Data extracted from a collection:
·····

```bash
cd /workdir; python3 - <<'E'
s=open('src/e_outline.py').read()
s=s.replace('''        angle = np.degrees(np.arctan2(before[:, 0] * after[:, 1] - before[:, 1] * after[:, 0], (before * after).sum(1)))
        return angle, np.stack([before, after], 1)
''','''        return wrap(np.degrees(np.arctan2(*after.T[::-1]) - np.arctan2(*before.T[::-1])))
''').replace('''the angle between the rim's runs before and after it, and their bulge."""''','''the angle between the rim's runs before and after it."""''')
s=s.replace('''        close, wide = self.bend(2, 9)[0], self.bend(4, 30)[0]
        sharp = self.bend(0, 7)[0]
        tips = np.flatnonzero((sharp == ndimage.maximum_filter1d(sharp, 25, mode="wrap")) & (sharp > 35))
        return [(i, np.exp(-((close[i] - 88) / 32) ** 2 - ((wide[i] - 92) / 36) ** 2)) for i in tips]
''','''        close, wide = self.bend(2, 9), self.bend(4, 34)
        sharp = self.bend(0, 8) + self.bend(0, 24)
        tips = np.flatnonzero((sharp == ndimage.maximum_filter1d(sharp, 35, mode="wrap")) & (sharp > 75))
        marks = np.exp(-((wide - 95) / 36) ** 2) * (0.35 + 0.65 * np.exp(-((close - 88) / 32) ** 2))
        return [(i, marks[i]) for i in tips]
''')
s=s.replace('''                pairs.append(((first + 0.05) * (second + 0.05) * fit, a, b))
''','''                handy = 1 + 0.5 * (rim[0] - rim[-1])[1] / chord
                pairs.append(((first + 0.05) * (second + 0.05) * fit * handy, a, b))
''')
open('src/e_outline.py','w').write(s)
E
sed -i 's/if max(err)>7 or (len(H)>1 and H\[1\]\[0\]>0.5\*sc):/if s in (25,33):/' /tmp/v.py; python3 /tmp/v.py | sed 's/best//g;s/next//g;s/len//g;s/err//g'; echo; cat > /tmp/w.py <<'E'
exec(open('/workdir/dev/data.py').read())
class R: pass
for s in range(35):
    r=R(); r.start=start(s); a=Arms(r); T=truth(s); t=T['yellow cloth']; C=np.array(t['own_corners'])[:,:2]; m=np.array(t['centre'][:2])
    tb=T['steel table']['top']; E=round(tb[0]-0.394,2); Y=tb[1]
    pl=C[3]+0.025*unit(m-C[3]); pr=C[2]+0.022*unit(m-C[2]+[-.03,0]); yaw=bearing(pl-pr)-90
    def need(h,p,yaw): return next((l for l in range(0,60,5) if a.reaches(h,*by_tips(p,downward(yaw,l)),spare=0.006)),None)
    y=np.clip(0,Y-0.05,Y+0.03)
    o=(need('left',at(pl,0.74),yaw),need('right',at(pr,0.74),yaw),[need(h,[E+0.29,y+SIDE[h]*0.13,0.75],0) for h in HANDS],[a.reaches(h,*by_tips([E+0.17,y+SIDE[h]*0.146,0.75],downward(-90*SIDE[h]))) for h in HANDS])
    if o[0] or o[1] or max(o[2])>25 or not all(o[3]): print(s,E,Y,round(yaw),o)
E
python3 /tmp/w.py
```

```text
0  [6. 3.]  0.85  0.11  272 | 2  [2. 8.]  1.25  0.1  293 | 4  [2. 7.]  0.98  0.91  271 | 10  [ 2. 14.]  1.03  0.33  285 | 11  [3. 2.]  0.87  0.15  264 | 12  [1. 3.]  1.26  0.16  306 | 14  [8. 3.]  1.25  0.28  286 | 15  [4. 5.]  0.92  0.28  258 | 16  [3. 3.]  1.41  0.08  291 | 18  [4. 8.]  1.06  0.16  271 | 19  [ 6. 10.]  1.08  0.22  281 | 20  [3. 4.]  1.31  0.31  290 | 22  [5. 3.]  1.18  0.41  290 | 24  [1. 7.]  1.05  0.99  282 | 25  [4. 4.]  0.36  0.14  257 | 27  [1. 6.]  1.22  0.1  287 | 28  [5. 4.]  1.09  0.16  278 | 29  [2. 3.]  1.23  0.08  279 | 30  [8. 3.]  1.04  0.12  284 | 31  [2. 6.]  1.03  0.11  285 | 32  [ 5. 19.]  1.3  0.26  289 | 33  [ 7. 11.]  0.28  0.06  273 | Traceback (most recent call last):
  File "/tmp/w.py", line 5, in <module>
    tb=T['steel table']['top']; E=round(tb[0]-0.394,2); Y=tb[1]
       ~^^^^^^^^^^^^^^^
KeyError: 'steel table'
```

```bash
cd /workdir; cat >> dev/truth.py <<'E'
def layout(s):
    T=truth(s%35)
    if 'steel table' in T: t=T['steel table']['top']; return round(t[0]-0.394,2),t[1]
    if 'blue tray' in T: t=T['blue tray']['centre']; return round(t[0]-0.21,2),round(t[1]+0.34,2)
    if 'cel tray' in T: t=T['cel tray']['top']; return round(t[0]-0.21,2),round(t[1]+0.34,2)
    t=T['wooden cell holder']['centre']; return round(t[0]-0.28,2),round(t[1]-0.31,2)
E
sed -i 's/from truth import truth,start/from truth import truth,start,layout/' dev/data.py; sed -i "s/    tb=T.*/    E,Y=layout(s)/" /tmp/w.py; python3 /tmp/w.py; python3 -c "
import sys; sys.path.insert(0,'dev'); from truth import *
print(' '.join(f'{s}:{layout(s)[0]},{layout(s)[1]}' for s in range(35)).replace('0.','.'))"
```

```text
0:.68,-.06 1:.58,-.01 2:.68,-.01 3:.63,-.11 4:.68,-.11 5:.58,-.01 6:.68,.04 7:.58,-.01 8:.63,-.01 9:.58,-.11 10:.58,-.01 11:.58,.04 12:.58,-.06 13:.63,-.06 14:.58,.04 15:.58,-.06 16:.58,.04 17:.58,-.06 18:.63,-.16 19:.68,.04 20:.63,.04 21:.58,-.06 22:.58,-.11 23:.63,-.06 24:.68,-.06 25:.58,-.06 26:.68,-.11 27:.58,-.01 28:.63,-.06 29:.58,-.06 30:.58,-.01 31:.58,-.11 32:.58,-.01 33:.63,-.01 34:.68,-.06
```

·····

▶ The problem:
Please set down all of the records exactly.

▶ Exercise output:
```bash
cd /workdir; python3 - <<'E'
s=open('src/e_outline.py').read()
s=s.replace('''        angle = np.degrees(np.arctan2(before[:, 0] * after[:, 1] - before[:, 1] * after[:, 0], (before * after).sum(1)))
        return angle, np.stack([before, after], 1)
''','''        return wrap(np.degrees(np.arctan2(*after.T[::-1]) - np.arctan2(*before.T[::-1])))
''').replace('''the angle between the rim's runs before and after it, and their bulge."""''','''the angle between the rim's runs before and after it."""''')
s=s.replace('''        close, wide = self.bend(2, 9)[0], self.bend(4, 30)[0]
        sharp = self.bend(0, 7)[0]
        tips = np.flatnonzero((sharp == ndimage.maximum_filter1d(sharp, 25, mode="wrap")) & (sharp > 35))
        return [(i, np.exp(-((close[i] - 88) / 32) ** 2 - ((wide[i] - 92) / 36) ** 2)) for i in tips]
''','''        close, wide = self.bend(2, 9), self.bend(4, 34)
        sharp = self.bend(0, 8) + self.bend(0, 24)
        tips = np.flatnonzero((sharp == ndimage.maximum_filter1d(sharp, 35, mode="wrap")) & (sharp > 75))
        marks = np.exp(-((wide - 95) / 36) ** 2) * (0.35 + 0.65 * np.exp(-((close - 88) / 32) ** 2))
        return [(i, marks[i]) for i in tips]
''')
s=s.replace('''                pairs.append(((first + 0.05) * (second + 0.05) * fit, a, b))
''','''                handy = 1 + 0.5 * (rim[0] - rim[-1])[1] / chord
                pairs.append(((first + 0.05) * (second + 0.05) * fit * handy, a, b))
''')
open('src/e_outline.py','w').write(s)
E
sed -i 's/if max(err)>7 or (len(H)>1 and H\[1\]\[0\]>0.5\*sc):/if s in (25,33):/' /tmp/v.py; python3 /tmp/v.py | sed 's/best//g;s/next//g;s/len//g;s/err//g'; echo; cat > /tmp/w.py <<'E'
exec(open('/workdir/dev/data.py').read())
class R: pass
for s in range(35):
    r=R(); r.start=start(s); a=Arms(r); T=truth(s); t=T['yellow cloth']; C=np.array(t['own_corners'])[:,:2]; m=np.array(t['centre'][:2])
    tb=T['steel table']['top']; E=round(tb[0]-0.394,2); Y=tb[1]
    pl=C[3]+0.025*unit(m-C[3]); pr=C[2]+0.022*unit(m-C[2]+[-.03,0]); yaw=bearing(pl-pr)-90
    def need(h,p,yaw): return next((l for l in range(0,60,5) if a.reaches(h,*by_tips(p,downward(yaw,l)),spare=0.006)),None)
    y=np.clip(0,Y-0.05,Y+0.03)
    o=(need('left',at(pl,0.74),yaw),need('right',at(pr,0.74),yaw),[need(h,[E+0.29,y+SIDE[h]*0.13,0.75],0) for h in HANDS],[a.reaches(h,*by_tips([E+0.17,y+SIDE[h]*0.146,0.75],downward(-90*SIDE[h]))) for h in HANDS])
    if o[0] or o[1] or max(o[2])>25 or not all(o[3]): print(s,E,Y,round(yaw),o)
E
python3 /tmp/w.py
```

```text
0  [6. 3.]  0.85  0.11  272 | 2  [2. 8.]  1.25  0.1  293 | 4  [2. 7.]  0.98  0.91  271 | 10  [ 2. 14.]  1.03  0.33  285 | 11  [3. 2.]  0.87  0.15  264 | 12  [1. 3.]  1.26  0.16  306 | 14  [8. 3.]  1.25  0.28  286 | 15  [4. 5.]  0.92  0.28  258 | 16  [3. 3.]  1.41  0.08  291 | 18  [4. 8.]  1.06  0.16  271 | 19  [ 6. 10.]  1.08  0.22  281 | 20  [3. 4.]  1.31  0.31  290 | 22  [5. 3.]  1.18  0.41  290 | 24  [1. 7.]  1.05  0.99  282 | 25  [4. 4.]  0.36  0.14  257 | 27  [1. 6.]  1.22  0.1  287 | 28  [5. 4.]  1.09  0.16  278 | 29  [2. 3.]  1.23  0.08  279 | 30  [8. 3.]  1.04  0.12  284 | 31  [2. 6.]  1.03  0.11  285 | 32  [ 5. 19.]  1.3  0.26  289 | 33  [ 7. 11.]  0.28  0.06  273 | Traceback (most recent call last):
  File "/tmp/w.py", line 5, in <module>
    tb=T['steel table']['top']; E=round(tb[0]-0.394,2); Y=tb[1]
       ~^^^^^^^^^^^^^^^
KeyError: 'steel table'
```

```bash
cd /workdir; cat >> dev/truth.py <<'E'
def layout(s):
    T=truth(s%35)
    if 'steel table' in T: t=T['steel table']['top']; return round(t[0]-0.394,2),t[1]
    if 'blue tray' in T: t=T['blue tray']['centre']; return round(t[0]-0.21,2),round(t[1]+0.34,2)
    if 'cel tray' in T: t=T['cel tray']['top']; return round(t[0]-0.21,2),round(t[1]+0.34,2)
    t=T['wooden cell holder']['centre']; return round(t[0]-0.28,2),round(t[1]-0.31,2)
E
sed -i 's/from truth import truth,start/from truth import truth,start,layout/' dev/data.py; sed -i "s/    tb=T.*/    E,Y=layout(s)/" /tmp/w.py; python3 /tmp/w.py; python3 -c "
import sys; sys.path.insert(0,'dev'); from truth import *
print(' '.join(f'{s}:{layout(s)[0]},{layout(s)[1]}' for s in range(35)).replace('0.','.'))"
```

```text
0:.68,-.06 1:.58,-.01 2:.68,-.01 3:.63,-.11 4:.68,-.11 5:.58,-.01 6:.68,.04 7:.58,-.01 8:.63,-.01 9:.58,-.11 10:.58,-.01 11:.58,.04 12:.58,-.06 13:.63,-.06 14:.58,.04 15:.58,-.06 16:.58,.04 17:.58,-.06 18:.63,-.16 19:.68,.04 20:.63,.04 21:.58,-.06 22:.58,-.11 23:.63,-.06 24:.68,-.06 25:.58,-.06 26:.68,-.11 27:.58,-.01 28:.63,-.06 29:.58,-.06 30:.58,-.01 31:.58,-.11 32:.58,-.01 33:.63,-.01 34:.68,-.06
```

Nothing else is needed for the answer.